A gleeful and often hilarious carnival of cliché parades through these pages. Airline food is tasteless, parents are conservative, white women are patronising, school is where one learns 'the white man's wisdom', British people all have brown, misaligned teeth. About halfway through I realised I was reading a truly brilliant piece of satire, and it just got better and better (and more mercilessly irreverent) as it went along.
When Augustina is permitted to return to school for 'five more years of the white man's wisdom' she is delighted. The contrasts in this scene disrupt both the Liberal framing that assumes education needs to be given to African people by White saviours, and the underlying assumption, often replicated by more radical thinkers, that such people are naively receptive and cannot read whiteness or critically engage with its texts (including myths like the White saviour and colonial educational materials). Augustina enters the colonial relationship of further education more or less agentically, and although its effect on her fate is dubious, Nwaubani thereby highlights the complex mesh of intentions and influences at work in Nigerian lives.
Dismissing stereotypes is arguably what this book does best, often by playing them out to the furthest edges of absurdity, sometimes incorporated into a mere offhand remark “When I was a child, we had watched a documentary about an East African tribe who spoke with clicks and gurgles instead of real words” (Africa ain't a country, folks). Nwaubani is similarly brutal and ingenious in her criticism of Igbo patriarchy, having protagonist Kingsley describe his Aunty Dimma as 'a terrible wife' (although 'a lovely person' in every other way) because she is an independent woman, wearing trousers, buying herself a car and other aberrations. This relentless jesting with racism and sexism as its butts often reveals the histories of oppressive tropes. It's wonderful to see shoddy white behaviour and misperceptions from a Nigerian perspective. Nwaubani generously allows the white reader a belly-laugh at our own expense, sweetening the self-interrogation that will hopefully follow.
Several characters are pure archetypes. Uncle Boniface/Cash Daddy is involved in government corruption, uneducated but effectively supporting his academic relatives, with bleached women attending him, and a total lack of social grace – Nwaubani graphically portrays him continuing business negotiations while ahem using the bathroom facilities (and then proceeding to eat without washing his hands). Kingsley's father, Paulinus is colonised to the point of thinking everything English superior to everything Nigerian. When he has a stroke, his family are astonished that he starts speaking Igbo, a language they've never heard him use. Some of his attitudes have clearly rubbed off on Kingsley and Augustina, but at least Kingsley regards skin-bleaching with disapproval. For much of the novel, he seems a bit of a mugu. He completely loses his head over money, with no sense of proportion or the pride and integrity his mother values. However, Nwaubani allows him a degree of character development and self awareness, taking the book beyond farcical comedy to greater depths.

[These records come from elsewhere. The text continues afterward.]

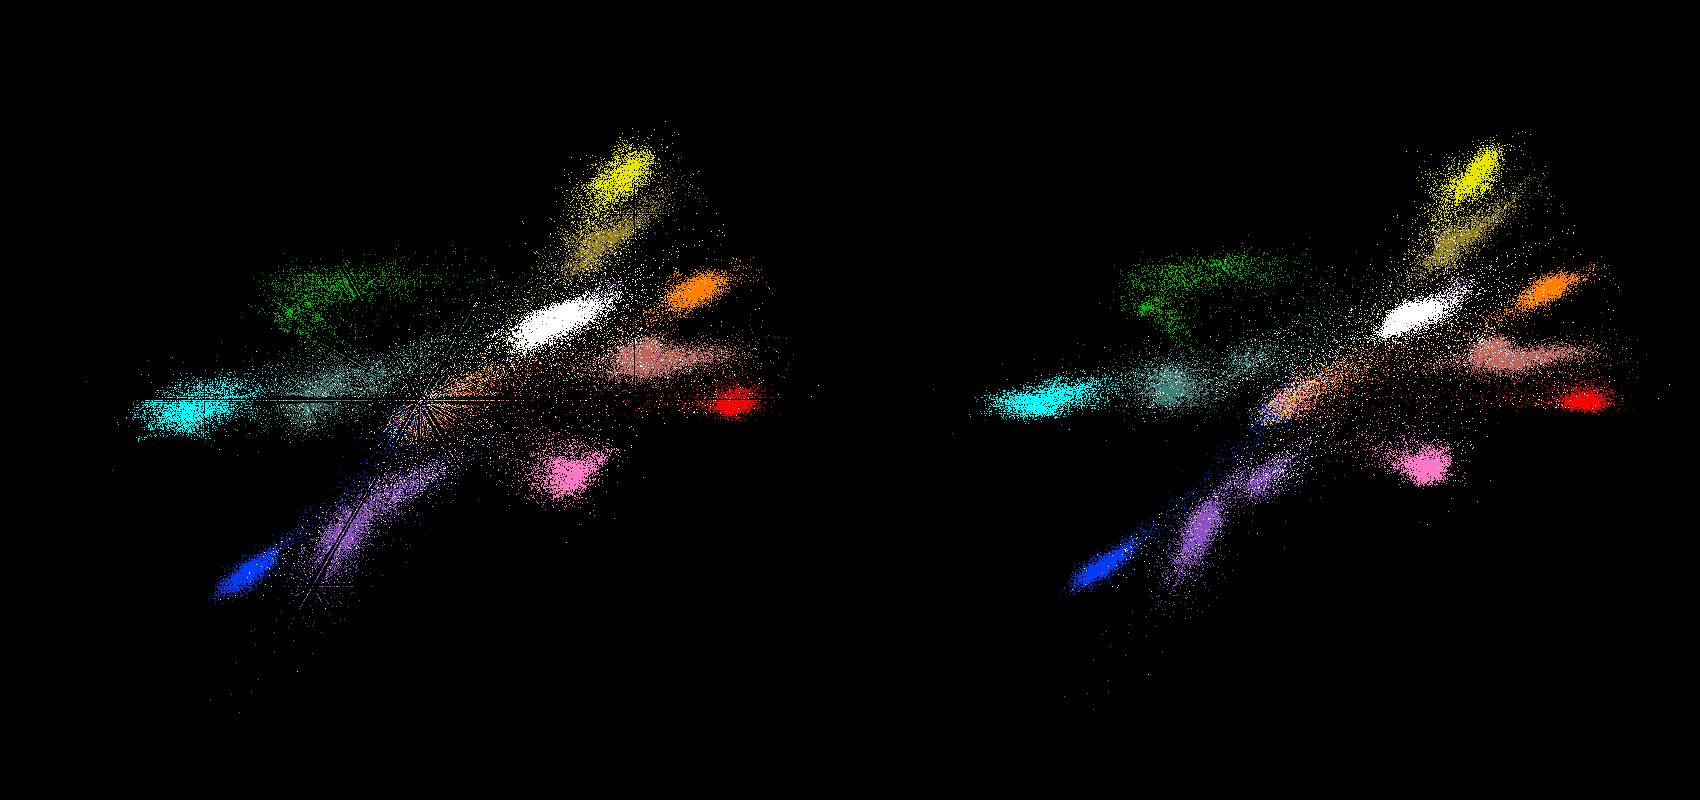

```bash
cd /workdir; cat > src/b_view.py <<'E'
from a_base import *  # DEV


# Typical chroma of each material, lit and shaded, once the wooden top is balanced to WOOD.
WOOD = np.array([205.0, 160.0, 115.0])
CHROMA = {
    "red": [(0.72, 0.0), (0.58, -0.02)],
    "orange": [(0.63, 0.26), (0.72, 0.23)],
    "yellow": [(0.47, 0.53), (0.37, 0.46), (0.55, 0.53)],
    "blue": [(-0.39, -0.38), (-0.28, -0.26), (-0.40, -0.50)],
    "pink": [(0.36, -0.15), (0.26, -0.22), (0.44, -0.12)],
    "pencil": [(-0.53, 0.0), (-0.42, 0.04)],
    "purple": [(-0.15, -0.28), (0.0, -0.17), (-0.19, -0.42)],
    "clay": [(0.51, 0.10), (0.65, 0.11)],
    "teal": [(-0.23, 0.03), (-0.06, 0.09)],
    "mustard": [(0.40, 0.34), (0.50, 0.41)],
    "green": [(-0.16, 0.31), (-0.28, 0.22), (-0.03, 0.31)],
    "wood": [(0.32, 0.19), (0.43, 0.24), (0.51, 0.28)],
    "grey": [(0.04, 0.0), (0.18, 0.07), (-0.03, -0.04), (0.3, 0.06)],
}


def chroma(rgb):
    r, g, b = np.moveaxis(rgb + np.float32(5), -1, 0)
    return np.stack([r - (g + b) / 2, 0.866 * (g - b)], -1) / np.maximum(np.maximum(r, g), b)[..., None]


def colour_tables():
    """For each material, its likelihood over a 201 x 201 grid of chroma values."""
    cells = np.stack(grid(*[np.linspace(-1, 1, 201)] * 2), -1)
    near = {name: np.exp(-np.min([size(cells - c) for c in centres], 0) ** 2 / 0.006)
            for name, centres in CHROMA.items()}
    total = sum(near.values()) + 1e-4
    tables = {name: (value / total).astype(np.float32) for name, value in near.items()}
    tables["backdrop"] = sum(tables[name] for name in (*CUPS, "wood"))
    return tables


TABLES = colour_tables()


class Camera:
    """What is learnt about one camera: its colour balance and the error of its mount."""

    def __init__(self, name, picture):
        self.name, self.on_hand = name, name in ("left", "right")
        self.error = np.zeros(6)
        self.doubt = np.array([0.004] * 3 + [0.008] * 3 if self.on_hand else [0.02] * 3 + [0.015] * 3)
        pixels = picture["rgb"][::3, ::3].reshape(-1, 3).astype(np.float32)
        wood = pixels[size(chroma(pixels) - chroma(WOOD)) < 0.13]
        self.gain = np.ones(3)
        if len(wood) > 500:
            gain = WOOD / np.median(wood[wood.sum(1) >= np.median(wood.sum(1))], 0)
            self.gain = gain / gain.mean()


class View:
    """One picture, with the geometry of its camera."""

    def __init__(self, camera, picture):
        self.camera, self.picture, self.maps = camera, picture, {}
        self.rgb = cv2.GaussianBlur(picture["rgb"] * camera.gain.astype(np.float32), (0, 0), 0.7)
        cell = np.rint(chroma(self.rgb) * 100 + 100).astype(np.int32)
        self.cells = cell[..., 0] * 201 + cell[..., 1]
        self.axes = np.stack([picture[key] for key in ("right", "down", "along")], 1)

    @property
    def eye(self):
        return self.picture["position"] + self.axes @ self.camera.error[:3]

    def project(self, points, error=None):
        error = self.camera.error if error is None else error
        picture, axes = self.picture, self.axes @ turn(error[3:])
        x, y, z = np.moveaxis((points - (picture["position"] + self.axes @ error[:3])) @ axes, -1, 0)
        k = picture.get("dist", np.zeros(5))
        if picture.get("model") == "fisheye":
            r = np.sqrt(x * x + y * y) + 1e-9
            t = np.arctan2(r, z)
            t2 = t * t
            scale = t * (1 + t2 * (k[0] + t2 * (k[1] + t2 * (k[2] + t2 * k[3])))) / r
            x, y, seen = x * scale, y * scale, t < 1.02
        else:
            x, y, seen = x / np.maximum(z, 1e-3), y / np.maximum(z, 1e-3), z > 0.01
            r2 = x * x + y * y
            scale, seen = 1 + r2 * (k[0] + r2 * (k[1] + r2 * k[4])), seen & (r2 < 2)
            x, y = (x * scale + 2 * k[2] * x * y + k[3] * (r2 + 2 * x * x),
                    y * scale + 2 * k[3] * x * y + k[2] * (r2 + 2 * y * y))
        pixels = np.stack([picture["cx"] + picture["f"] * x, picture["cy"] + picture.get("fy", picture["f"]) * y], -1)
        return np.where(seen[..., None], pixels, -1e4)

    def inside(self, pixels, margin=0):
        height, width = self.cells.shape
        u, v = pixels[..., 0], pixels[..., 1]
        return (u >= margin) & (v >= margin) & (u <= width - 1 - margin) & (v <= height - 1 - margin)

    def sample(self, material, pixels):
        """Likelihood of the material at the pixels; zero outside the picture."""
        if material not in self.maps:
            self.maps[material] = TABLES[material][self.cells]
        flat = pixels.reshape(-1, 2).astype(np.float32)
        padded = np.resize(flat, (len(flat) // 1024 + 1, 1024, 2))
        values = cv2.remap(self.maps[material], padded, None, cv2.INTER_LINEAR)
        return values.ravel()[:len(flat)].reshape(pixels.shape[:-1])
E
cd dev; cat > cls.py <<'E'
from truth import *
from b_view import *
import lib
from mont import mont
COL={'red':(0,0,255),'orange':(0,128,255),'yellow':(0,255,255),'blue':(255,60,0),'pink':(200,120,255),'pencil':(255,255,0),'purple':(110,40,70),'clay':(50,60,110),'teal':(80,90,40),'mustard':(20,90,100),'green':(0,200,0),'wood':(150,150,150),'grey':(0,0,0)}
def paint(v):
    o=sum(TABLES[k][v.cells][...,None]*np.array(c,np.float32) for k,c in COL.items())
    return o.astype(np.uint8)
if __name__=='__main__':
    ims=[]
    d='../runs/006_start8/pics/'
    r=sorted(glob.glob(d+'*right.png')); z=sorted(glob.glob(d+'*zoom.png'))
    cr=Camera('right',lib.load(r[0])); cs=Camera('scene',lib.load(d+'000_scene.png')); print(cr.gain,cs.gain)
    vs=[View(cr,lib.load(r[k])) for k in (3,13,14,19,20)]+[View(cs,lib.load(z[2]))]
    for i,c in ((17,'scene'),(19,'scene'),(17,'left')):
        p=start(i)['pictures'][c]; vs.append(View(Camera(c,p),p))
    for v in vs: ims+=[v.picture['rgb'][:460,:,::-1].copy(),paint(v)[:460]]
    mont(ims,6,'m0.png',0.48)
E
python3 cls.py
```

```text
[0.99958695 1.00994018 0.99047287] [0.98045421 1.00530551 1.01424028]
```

The theme of 419 scams is used ingeniously and critically. It's easy enough to point out that these tricks work on people's greed, and sometimes on the desire to 'help Africa' which Kingsley sees as the 'weakness' of caring, but structurally this caring is exploitative, an emotional extraction that functions on multiple levels in the globalised neocolonial economy. It's true that Cash Daddy et al have excessive faith in the social safety net of the UK and no doubt the US too. The welfare state in the UK has been undergoing a demolition since its inception, varying in speed and priorities but rarely in direction. There's plenty of real grinding poverty here, with increasing numbers of people dependent on food banks, including members of the working poor. The characters are amusingly ignorant about other countries too, for example they mention Iranians speaking 'Arabic' (Nwaubani nudges in a corrective hint) and 'beheading' convicts. However, Iranians are not good mugus. Since they aren't white, they are too smart to be scammed.
Going further, Nwaubani shows that men like Uncle Boniface/Cash Daddy cannot be seen simply as a blight on society: 'it depends which part of the elephant you can feel', Kingsley offers. The 419-ers take care of huge networks of relations, extending such kinship bonds to 'one old woman in your village'. They fund schools, fix roads, pay medical bills, and generally take the place of the absent neocolonial state, by pulling back a proportion of the resources stolen from Africa by coloniser states. It's not unreasonable to see them in the role of Robin Hood. When Kingsley buys Cash Daddy a small gift, and through many other instances, Nwaubani touchingly reveals the genuine love that people have for him. As well as delighting me constantly with zany turns of phrase and keeping me turning those pages to discover the next twist in the thrilling plot, this novel challenged and changed my perspectives.